Tagged: Miley Cyrus

Music Videos: Perennial Favorites

As summer winds down, I thought I’d throw up a few videos by artists I can always rely on. Two of them–Björk and St. Vincent–have albums coming out next month. Jill Scott is the third artist featured here, and The Light of the Sun has been in personal rotation this summer. I’d include Rihanna’s Avril-sampling “Cheers (Drink to That),” but Rihanna slants her eyes at the 3:11 mark, bringing to mind Miley’s racial insensitivity incident, so I can’t endorse it without a lot more context.


St. Vincent
“Cruel”
Mercy Me
Directed by Terri Timely


Jill Scott
“Hear My Call”
The Light of the Sun
Co-directed by Jill Scott


Björk
“Crystalline”
Biophilia
Directed by Michel Gondry

Death of Samantha

Miranda (Cynthia Nixon), Carrie (Sarah Jessica Parker), Samantha (Kim Cattrall), and Charlotte (Kristin Davis) are strong, invincible, etc.; image courtesy of nydailynews.com

Last Saturday, I checked one major item off a list of things I need to complete within the next month. This coincided with a dear friend’s birthday eve. When the damning reviews of Sex and the City 2 rolled in earlier this summer, we said we’d watch it together when it came out on DVD so we could get drunk and yell at the screen in private. Drink and yell we did, because sweet Southern breakfast the sequel is terrible.

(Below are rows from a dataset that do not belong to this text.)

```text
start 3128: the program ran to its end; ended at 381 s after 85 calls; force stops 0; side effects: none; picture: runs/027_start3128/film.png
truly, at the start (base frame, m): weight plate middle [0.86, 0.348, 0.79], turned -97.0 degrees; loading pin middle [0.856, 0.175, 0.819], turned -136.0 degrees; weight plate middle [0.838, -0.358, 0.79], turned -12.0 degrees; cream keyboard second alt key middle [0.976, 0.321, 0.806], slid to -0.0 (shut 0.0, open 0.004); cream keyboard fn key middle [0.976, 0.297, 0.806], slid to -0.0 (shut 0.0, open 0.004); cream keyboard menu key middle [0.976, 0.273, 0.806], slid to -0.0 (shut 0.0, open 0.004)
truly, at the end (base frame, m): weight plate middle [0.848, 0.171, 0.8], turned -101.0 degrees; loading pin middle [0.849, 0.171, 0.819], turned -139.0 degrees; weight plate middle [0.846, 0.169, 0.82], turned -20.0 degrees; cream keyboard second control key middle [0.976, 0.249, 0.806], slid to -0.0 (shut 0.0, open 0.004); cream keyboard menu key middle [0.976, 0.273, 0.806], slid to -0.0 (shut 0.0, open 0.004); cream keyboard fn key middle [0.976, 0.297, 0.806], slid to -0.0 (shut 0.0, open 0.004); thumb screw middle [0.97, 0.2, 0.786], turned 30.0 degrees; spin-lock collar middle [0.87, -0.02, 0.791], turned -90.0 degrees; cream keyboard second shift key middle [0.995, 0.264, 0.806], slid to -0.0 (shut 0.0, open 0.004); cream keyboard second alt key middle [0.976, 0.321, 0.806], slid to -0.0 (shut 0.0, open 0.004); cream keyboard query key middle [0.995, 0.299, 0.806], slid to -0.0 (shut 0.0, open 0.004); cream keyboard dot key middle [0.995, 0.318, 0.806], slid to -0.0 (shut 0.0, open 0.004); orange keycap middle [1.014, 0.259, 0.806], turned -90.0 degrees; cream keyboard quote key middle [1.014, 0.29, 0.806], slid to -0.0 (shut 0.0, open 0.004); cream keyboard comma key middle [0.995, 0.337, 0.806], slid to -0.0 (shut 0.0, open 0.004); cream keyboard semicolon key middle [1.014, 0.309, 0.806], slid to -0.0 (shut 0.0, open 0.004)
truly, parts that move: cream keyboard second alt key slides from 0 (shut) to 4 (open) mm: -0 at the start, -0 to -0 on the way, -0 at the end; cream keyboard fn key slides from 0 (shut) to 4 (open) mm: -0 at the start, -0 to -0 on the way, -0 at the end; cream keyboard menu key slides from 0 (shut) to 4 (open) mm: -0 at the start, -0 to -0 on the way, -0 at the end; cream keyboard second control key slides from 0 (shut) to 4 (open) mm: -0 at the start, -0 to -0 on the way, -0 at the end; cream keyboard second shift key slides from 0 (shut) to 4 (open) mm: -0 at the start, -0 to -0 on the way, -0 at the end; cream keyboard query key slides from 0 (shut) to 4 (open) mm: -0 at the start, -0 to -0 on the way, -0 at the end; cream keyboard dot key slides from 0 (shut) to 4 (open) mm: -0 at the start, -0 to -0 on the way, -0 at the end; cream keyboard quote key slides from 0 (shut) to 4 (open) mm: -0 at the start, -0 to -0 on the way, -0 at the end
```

I was a fan of the show. While certainly critical of its racial myopia and its reliance on the credit card to buy female empowerment, I still pull out the DVDs I inherited from a former roommate when I want some questionable sartorial choices and effervescent dialogue. I’m interested in how the show spun off into a successful film franchise, as well as the show’s massive global success, particularly in countries like Korea. I saw the first movie in the theaters with two girlfriends, finding it mildly entertaining until I was five minutes from my house on the ride home and felt like I was cheated. News of a sequel seemed completely unnecessary, even if I think the argument about the double standard between unsympathetic film representations of male and female members of Generation X has traction.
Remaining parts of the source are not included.